It just feels like I'm trying to take water from the well in my cupped hands.

What's the resolution here?  More presence.  I need to rekindle that deep awareness and sense of presence so I hope to add a few nano seconds to the experience of raising these people.

I am imagining holding my "big" little girl close and being as present with the words of The Velveteen Rabbit and her hearing it, as I was with the lyrics of the lullabies.  Me sitting beside Ryan and building dragons ans blazers with the same 'being-there-ness" as I had nursing him.
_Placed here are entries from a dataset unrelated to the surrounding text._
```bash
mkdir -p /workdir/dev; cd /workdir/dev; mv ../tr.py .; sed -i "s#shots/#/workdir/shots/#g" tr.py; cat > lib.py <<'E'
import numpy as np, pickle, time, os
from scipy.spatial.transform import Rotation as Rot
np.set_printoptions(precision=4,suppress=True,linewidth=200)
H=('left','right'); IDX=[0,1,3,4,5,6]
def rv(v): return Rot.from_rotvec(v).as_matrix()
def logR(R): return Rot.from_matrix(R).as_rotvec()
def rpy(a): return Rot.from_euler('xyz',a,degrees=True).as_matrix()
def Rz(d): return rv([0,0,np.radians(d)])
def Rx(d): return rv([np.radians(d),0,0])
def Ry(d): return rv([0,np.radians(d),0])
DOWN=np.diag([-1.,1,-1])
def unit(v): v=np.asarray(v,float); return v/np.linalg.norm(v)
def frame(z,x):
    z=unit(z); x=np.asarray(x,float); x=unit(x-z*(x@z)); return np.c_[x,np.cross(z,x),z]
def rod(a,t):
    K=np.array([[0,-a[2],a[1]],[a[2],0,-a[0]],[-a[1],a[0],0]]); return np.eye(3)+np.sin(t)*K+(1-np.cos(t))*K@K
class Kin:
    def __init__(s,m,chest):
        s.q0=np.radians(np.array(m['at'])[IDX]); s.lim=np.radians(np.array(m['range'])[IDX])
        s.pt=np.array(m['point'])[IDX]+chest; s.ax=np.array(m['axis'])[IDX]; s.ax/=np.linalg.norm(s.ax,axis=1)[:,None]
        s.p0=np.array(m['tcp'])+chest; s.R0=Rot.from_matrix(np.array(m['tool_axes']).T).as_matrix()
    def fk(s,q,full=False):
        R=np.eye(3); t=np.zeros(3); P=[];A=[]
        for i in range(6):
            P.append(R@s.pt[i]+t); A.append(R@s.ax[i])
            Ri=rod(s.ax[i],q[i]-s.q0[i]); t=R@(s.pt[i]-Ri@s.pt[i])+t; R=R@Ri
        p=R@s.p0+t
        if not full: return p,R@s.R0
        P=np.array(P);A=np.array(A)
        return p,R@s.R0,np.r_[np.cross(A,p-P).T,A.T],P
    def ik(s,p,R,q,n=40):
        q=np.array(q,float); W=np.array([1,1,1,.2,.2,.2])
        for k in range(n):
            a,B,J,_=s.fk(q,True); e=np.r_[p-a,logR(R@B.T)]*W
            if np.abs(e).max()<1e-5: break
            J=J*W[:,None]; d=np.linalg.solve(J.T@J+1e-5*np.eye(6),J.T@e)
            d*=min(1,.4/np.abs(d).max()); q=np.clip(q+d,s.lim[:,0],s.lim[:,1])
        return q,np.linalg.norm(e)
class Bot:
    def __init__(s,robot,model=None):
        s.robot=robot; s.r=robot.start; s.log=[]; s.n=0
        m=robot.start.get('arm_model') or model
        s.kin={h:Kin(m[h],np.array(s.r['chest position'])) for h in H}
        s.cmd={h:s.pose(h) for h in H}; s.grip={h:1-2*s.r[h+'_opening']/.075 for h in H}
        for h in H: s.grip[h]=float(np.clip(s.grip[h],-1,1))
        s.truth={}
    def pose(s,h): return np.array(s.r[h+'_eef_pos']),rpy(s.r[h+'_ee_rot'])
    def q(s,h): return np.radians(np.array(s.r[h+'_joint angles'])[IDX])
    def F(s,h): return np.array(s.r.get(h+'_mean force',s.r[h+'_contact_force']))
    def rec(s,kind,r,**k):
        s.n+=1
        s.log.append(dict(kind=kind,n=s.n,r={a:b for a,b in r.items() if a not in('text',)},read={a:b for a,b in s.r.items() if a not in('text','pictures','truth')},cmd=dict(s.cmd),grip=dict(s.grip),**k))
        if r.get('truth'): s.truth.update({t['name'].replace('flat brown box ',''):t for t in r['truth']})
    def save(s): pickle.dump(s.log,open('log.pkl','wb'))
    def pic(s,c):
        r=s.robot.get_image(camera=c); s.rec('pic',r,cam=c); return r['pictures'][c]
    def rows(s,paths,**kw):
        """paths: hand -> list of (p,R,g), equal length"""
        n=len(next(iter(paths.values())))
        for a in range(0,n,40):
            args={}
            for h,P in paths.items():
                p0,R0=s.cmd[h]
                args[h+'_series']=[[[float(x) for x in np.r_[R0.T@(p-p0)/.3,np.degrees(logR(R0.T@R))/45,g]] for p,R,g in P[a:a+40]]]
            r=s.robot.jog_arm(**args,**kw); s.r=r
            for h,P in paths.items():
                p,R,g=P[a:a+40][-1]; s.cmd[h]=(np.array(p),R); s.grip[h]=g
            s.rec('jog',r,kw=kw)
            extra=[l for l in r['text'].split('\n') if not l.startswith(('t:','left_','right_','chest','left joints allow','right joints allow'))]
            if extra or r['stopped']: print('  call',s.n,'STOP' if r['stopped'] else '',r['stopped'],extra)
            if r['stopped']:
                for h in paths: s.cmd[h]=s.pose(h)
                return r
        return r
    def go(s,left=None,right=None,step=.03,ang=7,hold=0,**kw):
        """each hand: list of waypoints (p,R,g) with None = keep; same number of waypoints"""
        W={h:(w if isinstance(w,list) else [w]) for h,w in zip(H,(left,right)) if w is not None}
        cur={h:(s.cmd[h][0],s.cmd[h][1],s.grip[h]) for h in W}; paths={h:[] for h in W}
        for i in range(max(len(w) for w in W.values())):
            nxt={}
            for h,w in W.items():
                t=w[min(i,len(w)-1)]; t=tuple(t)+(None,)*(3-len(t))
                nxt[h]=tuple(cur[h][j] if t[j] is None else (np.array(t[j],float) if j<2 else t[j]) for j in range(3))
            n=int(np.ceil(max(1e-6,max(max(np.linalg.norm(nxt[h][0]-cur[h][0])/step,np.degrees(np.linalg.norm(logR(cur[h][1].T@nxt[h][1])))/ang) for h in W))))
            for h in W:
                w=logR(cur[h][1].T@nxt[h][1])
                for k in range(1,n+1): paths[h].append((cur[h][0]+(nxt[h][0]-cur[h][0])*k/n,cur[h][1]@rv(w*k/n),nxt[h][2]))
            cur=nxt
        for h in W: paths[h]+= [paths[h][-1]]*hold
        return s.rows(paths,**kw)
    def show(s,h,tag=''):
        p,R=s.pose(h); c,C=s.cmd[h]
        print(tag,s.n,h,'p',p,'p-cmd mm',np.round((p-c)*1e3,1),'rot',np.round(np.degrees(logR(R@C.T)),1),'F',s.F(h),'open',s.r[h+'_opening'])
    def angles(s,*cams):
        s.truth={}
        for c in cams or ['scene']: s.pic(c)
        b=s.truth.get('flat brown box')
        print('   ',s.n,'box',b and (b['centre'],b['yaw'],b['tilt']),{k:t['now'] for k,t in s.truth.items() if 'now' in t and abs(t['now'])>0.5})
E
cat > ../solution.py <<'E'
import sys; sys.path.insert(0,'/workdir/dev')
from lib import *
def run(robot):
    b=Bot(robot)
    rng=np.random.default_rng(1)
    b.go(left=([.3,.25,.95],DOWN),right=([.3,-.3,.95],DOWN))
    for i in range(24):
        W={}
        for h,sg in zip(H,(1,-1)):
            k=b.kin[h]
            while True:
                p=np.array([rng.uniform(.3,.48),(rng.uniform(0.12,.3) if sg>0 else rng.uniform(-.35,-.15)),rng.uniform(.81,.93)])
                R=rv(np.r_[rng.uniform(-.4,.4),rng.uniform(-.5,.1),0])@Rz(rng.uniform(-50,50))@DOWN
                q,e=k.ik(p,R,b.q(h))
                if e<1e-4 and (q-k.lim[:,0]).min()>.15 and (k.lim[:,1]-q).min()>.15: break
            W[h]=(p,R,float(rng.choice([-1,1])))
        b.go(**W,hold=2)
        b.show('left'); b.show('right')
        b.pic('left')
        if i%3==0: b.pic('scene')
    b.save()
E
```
And then one day when they are adults and we're all together, maybe sipping tea, maybe cooking, maybe just shooting the breeze, I can See them, and Feel them and Hear their tiny voices in all those memories that line the compartments of my heart.  Knowing full well, that there is always room for more.

Saturday, October 09, 2010

Joan Osbourne Theology

"if god had a face, what would it look like?" joan osbourne asks me through my ipod.  i look out the window at the pedestrians and see answers everywhere.

but this is not a blog god or what god might look like, this is a blog about my journey as a mom and so i segue now into the conversation i had with lauryn and ryan last night, inspired by ms. osbourne and her query.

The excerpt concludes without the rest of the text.